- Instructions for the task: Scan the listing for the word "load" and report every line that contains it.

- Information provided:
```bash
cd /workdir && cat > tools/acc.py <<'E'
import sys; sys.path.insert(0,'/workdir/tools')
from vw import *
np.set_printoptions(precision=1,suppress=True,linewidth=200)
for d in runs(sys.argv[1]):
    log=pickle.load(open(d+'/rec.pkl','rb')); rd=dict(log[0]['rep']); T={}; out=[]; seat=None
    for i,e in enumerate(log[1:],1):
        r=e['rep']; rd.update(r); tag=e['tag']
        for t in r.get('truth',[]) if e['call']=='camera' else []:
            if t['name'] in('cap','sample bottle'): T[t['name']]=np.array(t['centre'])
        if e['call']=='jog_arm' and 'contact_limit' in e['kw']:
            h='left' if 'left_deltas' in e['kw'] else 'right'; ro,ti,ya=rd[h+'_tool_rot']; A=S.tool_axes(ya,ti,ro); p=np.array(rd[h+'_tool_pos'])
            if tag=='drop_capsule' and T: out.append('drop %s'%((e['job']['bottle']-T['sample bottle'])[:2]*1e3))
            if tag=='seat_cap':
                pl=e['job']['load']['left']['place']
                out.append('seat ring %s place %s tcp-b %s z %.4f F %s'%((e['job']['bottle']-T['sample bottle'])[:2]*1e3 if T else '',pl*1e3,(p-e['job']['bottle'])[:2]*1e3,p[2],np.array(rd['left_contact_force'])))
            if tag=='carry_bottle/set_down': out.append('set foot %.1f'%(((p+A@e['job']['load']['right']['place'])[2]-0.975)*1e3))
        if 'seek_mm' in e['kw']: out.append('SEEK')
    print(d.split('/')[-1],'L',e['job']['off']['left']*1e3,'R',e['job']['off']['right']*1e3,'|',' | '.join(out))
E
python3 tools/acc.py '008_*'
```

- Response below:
    log=pickle.load(open(d+'/rec.pkl','rb')); rd=dict(log[0]['rep']); T={}; out=[]; seat=None
                pl=e['job']['load']['left']['place']
            if tag=='carry_bottle/set_down': out.append('set foot %.1f'%(((p+A@e['job']['load']['right']['place'])[2]-0.975)*1e3))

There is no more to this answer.